MCRO23 Jun 2011 13:37
Micro Focus misses lowered profit target
Date: Thursday 23 Jun 2011
LONDON (ShareCast) - Bidders contemplating making an offer for legacy software specialist Micro Focus have not been put off the idea, despite the company's underlying earnings coming in below the guidance range issued at the time of the company's February profits warning.
Adjusted earnings before interest, tax, depreciation and amortisation (EBITDA) fell to $158.7m in the year to 30 April, down 8.4% from the $173.3m achieved the year before. The group had indicated in February that underlying earnings would be in a range running from $159m to $167m.

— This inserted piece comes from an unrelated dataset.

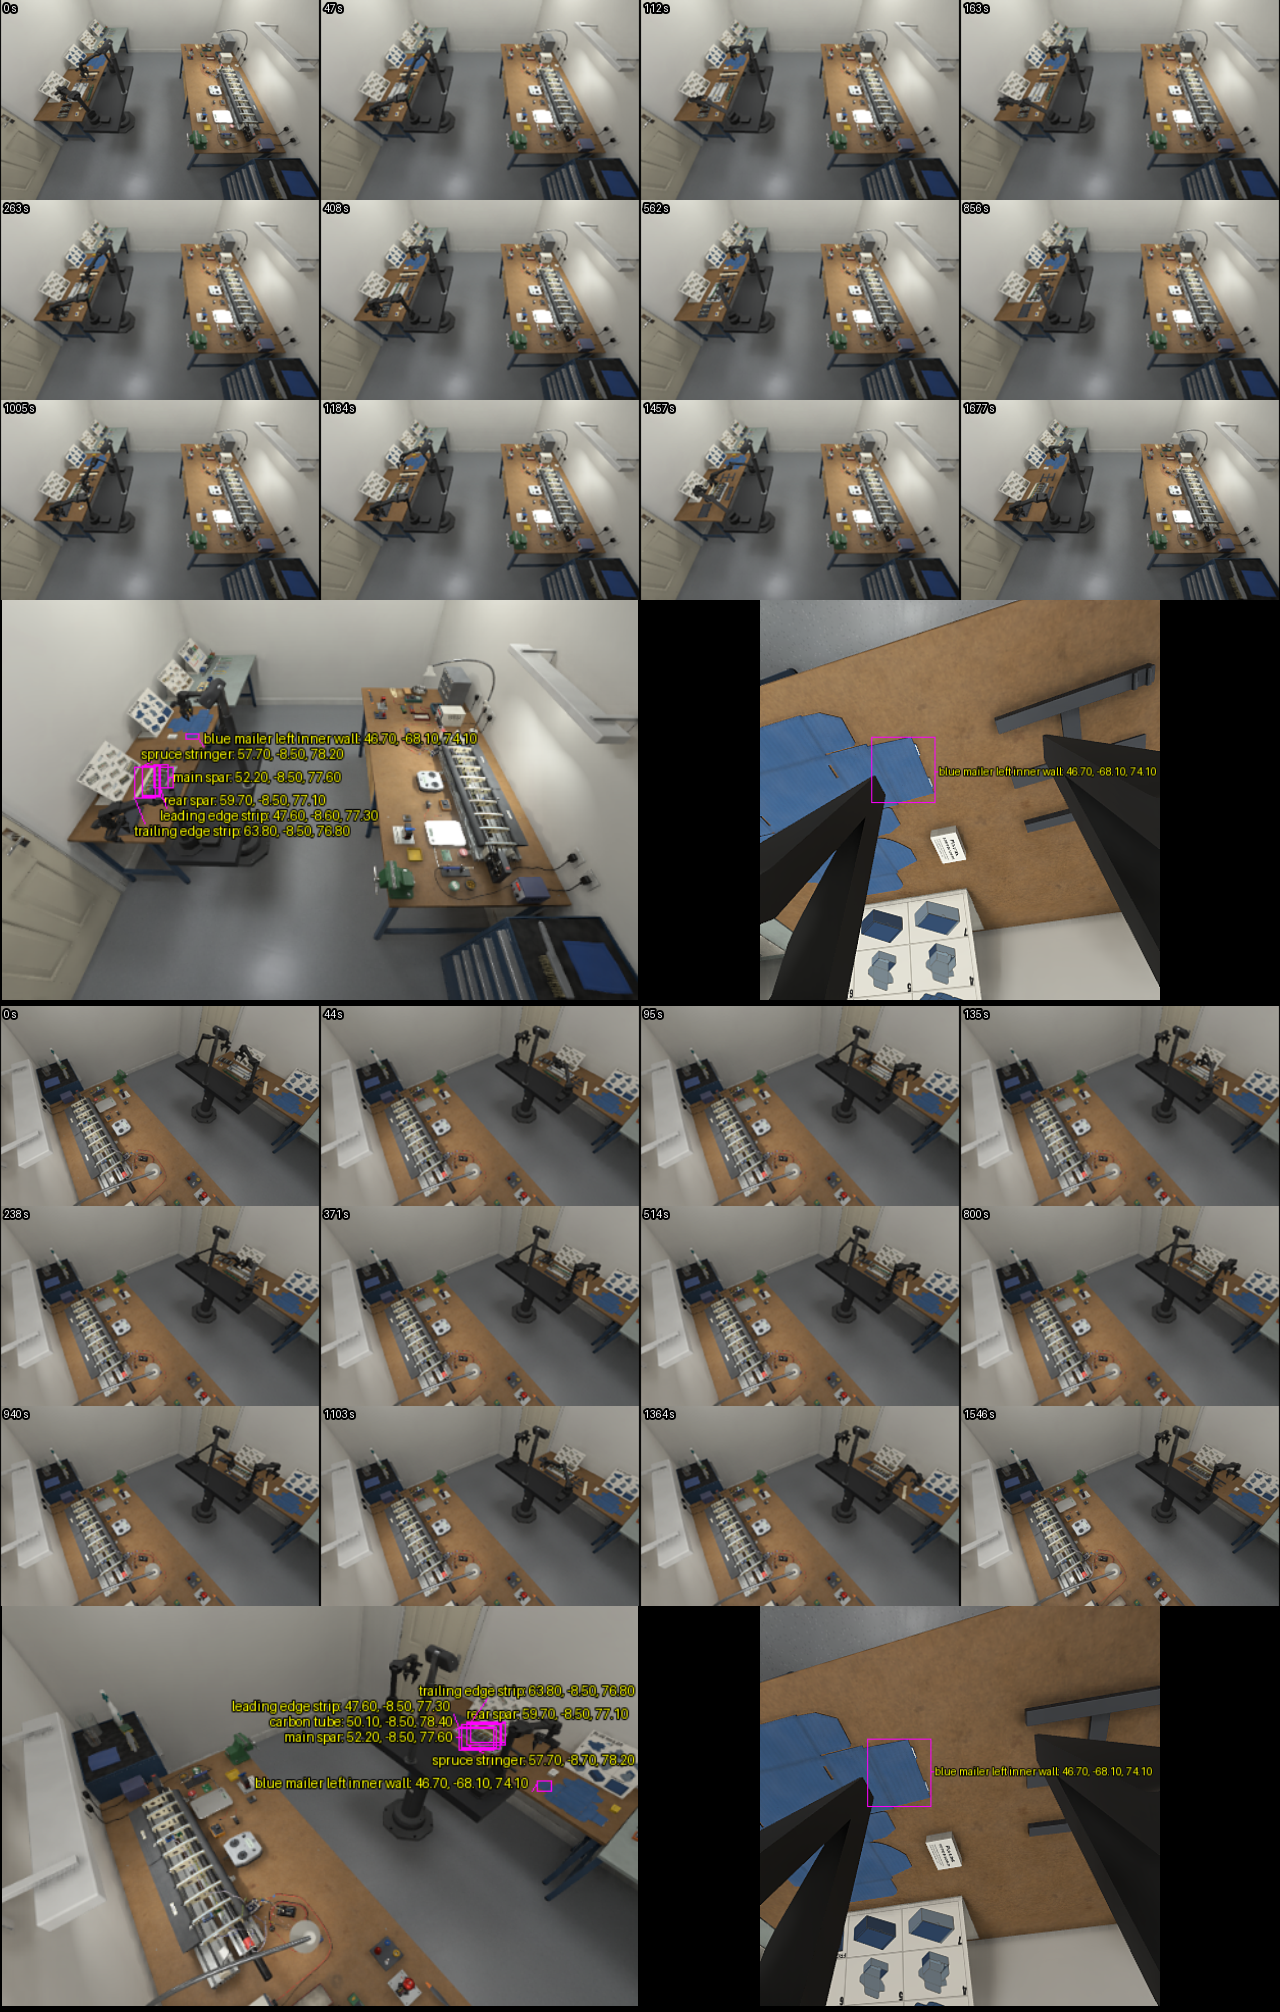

Stripping out net exceptional charges of $14.5m (2010: $45.1m) arising from major restructuring and property rationalisation, adjusted EBITDA improved to $144.2m from $128.2m the year before, in line with company guidance of a figure somewhere between $141m and $153m.
Reported revenue was also on target, albeit towards the lower end of the group's indicated range of $432m to $442m. Turnover edged up 0.8% to $436.1m from $432.6m the year before.
Net debt narrowed to $14.9m from $68.2m, despite the company spending $42m on buying back its shares.
The group, which lost its chief executive, Nigel Clifford, in April after he spent just 11 months in the hot seat, said discussions are still in progress with "a number of potential offerors in relation to a variety of possible structures".
"This has been a disappointing year for Micro Focus," admitted executive chairman, Kevin Loosemore. "The reported results are significantly below management's expectations at the beginning of the year. Our failure to execute in line with agreed plans has resulted in two profit warnings and a further change in executive management," Loosemore noted.
Consultancy has been a loss making revenue stream during 2011, and the group is fighting shy of taking on these types of projects in future, which may lead to a reduction in the consultancy revenue stream. As such, overall sales are expected to decline, at least in the near term.
"In this context, we are taking the necessary steps to protect our margins through a clear focus on profitability throughout the group," Loosemore said.
Signalling confidence in the future, however, the board has recommended a maintained final dividend of 16.2 cents, which means the full-year pay-out will be 23.4 cents, up 7.3% from the previous year's dividend of 21.8 cents.
"In order to achieve a similar level of revenue in the year to 30 April 2012 we will need to grow like for like licence fee revenue against a backdrop of a 15.2% decline this year, in order to offset the anticipated decline in maintenance fee revenue and maintain consultancy fee revenue at the same level," Loosemore stated.